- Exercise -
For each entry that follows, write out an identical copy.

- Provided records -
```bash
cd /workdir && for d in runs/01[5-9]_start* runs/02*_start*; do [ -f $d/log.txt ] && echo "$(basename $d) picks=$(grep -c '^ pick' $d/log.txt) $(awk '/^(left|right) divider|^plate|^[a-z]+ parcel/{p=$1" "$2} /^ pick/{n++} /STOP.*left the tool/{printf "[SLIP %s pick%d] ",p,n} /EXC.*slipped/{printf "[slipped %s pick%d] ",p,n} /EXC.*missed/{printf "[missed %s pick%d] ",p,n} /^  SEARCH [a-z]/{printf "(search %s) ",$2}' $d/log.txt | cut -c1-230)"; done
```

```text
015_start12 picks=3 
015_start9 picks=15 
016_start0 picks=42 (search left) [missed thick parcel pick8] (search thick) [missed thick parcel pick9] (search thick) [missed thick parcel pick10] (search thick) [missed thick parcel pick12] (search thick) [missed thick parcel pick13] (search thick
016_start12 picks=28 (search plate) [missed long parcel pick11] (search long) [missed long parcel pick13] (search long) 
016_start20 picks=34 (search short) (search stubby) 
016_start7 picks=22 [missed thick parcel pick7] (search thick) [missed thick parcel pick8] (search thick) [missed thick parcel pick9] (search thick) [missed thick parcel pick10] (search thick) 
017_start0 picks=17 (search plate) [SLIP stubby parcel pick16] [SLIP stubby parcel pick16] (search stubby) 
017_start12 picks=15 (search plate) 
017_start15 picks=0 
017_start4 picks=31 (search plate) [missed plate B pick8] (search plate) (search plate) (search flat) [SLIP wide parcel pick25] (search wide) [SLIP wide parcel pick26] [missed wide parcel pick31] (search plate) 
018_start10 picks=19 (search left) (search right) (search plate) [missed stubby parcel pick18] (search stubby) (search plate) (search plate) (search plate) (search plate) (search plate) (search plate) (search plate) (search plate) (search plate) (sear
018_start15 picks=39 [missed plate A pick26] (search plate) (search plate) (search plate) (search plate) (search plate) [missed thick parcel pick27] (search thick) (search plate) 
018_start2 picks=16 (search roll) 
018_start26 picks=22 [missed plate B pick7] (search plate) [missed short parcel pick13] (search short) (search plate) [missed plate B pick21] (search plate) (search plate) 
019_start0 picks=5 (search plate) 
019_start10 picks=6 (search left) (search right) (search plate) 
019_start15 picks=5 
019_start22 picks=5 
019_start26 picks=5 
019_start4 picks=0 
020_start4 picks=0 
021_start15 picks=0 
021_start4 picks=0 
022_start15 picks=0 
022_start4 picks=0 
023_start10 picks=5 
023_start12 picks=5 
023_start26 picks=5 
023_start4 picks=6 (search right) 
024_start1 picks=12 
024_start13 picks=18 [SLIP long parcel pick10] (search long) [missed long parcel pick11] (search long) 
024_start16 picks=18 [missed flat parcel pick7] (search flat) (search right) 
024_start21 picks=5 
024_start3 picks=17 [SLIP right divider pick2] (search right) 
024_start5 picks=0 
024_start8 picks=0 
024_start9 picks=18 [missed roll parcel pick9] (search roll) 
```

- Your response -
```bash
cd /workdir && for d in runs/01[5-9]_start* runs/02*_start*; do [ -f $d/log.txt ] && echo "$(basename $d) picks=$(grep -c '^ pick' $d/log.txt) $(awk '/^(left|right) divider|^plate|^[a-z]+ parcel/{p=$1" "$2} /^ pick/{n++} /STOP.*left the tool/{printf "[SLIP %s pick%d] ",p,n} /EXC.*slipped/{printf "[slipped %s pick%d] ",p,n} /EXC.*missed/{printf "[missed %s pick%d] ",p,n} /^  SEARCH [a-z]/{printf "(search %s) ",$2}' $d/log.txt | cut -c1-230)"; done
```

```text
015_start12 picks=3 
015_start9 picks=15 
016_start0 picks=42 (search left) [missed thick parcel pick8] (search thick) [missed thick parcel pick9] (search thick) [missed thick parcel pick10] (search thick) [missed thick parcel pick12] (search thick) [missed thick parcel pick13] (search thick
016_start12 picks=28 (search plate) [missed long parcel pick11] (search long) [missed long parcel pick13] (search long) 
016_start20 picks=34 (search short) (search stubby) 
016_start7 picks=22 [missed thick parcel pick7] (search thick) [missed thick parcel pick8] (search thick) [missed thick parcel pick9] (search thick) [missed thick parcel pick10] (search thick) 
017_start0 picks=17 (search plate) [SLIP stubby parcel pick16] [SLIP stubby parcel pick16] (search stubby) 
017_start12 picks=15 (search plate) 
017_start15 picks=0 
017_start4 picks=31 (search plate) [missed plate B pick8] (search plate) (search plate) (search flat) [SLIP wide parcel pick25] (search wide) [SLIP wide parcel pick26] [missed wide parcel pick31] (search plate) 
018_start10 picks=19 (search left) (search right) (search plate) [missed stubby parcel pick18] (search stubby) (search plate) (search plate) (search plate) (search plate) (search plate) (search plate) (search plate) (search plate) (search plate) (sear
018_start15 picks=39 [missed plate A pick26] (search plate) (search plate) (search plate) (search plate) (search plate) [missed thick parcel pick27] (search thick) (search plate) 
018_start2 picks=16 (search roll) 
018_start26 picks=22 [missed plate B pick7] (search plate) [missed short parcel pick13] (search short) (search plate) [missed plate B pick21] (search plate) (search plate) 
019_start0 picks=5 (search plate) 
019_start10 picks=6 (search left) (search right) (search plate) 
019_start15 picks=5 
019_start22 picks=5 
019_start26 picks=5 
019_start4 picks=0 
020_start4 picks=0 
021_start15 picks=0 
021_start4 picks=0 
022_start15 picks=0 
022_start4 picks=0 
023_start10 picks=5 
023_start12 picks=5 
023_start26 picks=5 
023_start4 picks=6 (search right) 
024_start1 picks=12 
024_start13 picks=18 [SLIP long parcel pick10] (search long) [missed long parcel pick11] (search long) 
024_start16 picks=18 [missed flat parcel pick7] (search flat) (search right) 
024_start21 picks=5 
024_start3 picks=17 [SLIP right divider pick2] (search right) 
024_start5 picks=0 
024_start8 picks=0 
024_start9 picks=18 [missed roll parcel pick9] (search roll) 
```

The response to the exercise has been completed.